Suppose that the price of all goods and services got cut in half,
then someone who was making $30 an hour will suddenly be doing very
well.

That’s true, too.

If the pay of high end workers gets cut, then all the workers at the
middle and bottom get a pay increase.

This is why I want to see
competition put downward pressure on the wages of highly paid
professionals – it will raise everyone else’s pay.

OK. I get it now. (Based on Baker’s comments to the original version of the post.)

He’s arguing that high-skilled workers don’t have to compete with foreign workers. Low-skilled workers have had to compete with foreign products such as manufactured goods. But high-skilled workers have rigged the system to protect themselves from foreign competition. So high-skilled workers’ wages are artificially high. If we got rid of barriers to that competition, the wages of high-skilled workers would fall and businesses would pass on some of the savings to consumers in the form of lower prices. And that in turn would lead to  higher purchasing power for low-wage workers.

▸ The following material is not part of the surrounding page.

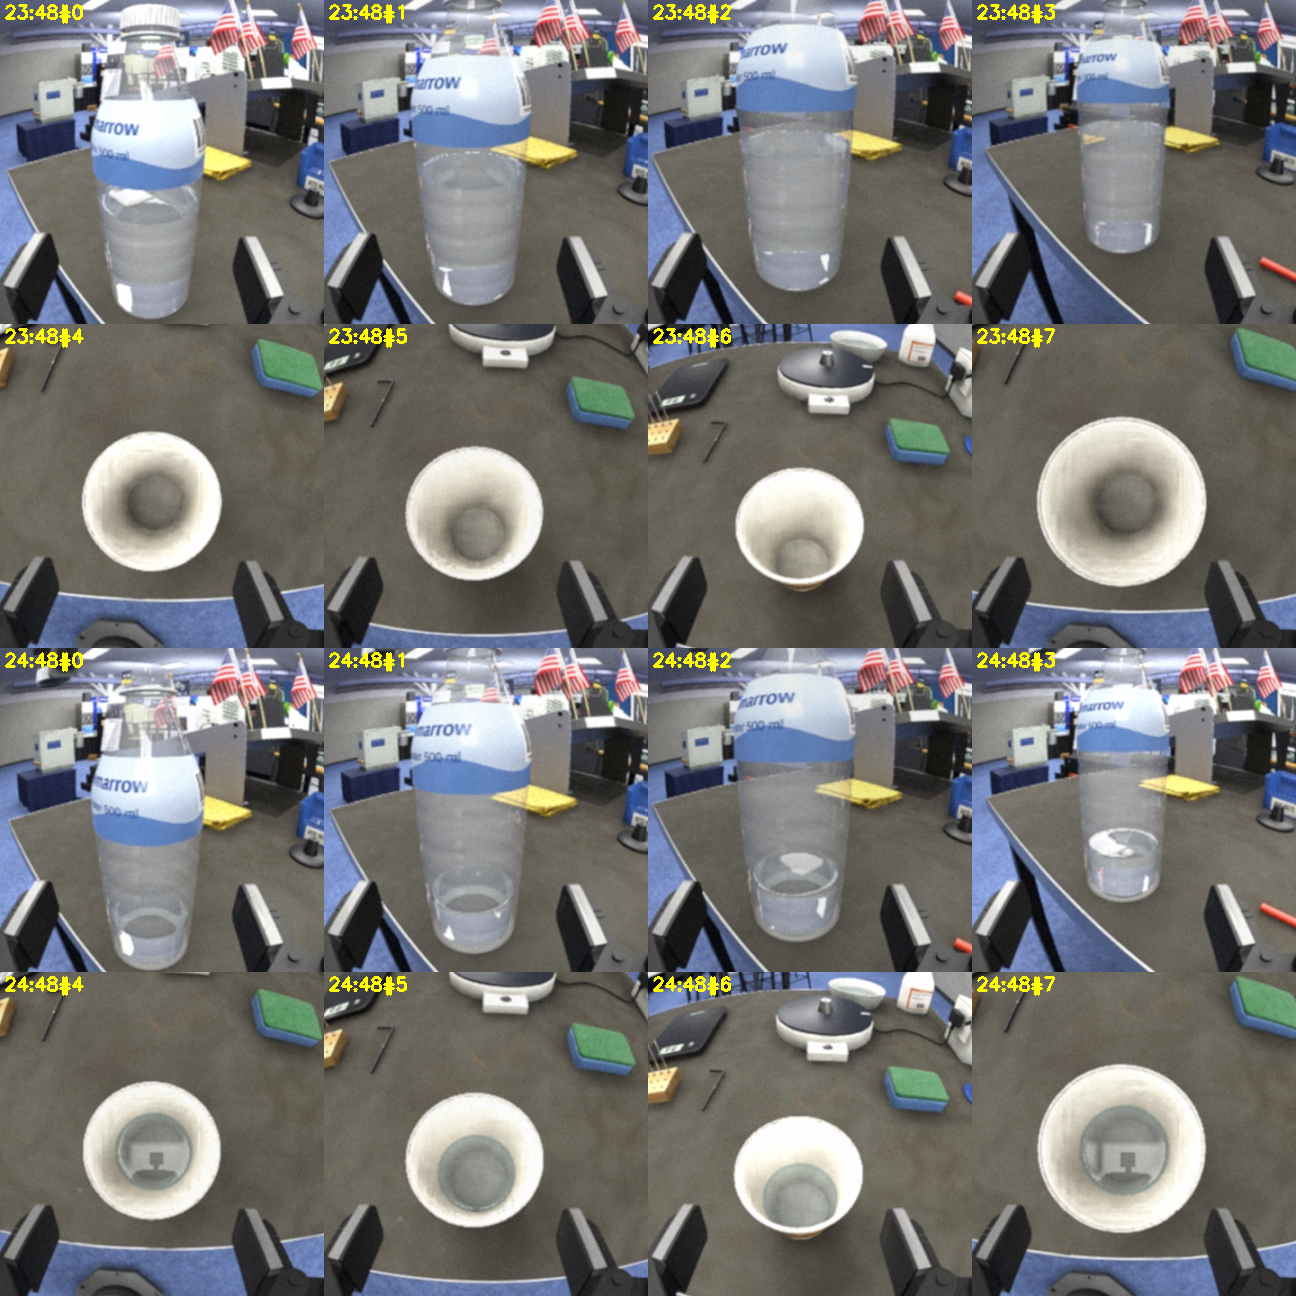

This is true. And I’m certainly in favor foreign competition for high-skilled jobs. Not sure how important it is. Foreign baseball players compete with native born Americans for jobs in major league baseball. Foreign economists compete for American teaching jobs. Foreign actors compete with Americans. It’s harder for foreign doctors to practice here because of AMA restrictions but supposedly American hospitals are using foreign radiologists to interpret x-rays.

Dean, do I have it right? Am I missing something? Let me know if there is a practical side to your plan for foreign competition for high-skilled workers that I’m missing and I’ll post it in a new post for people to talk about.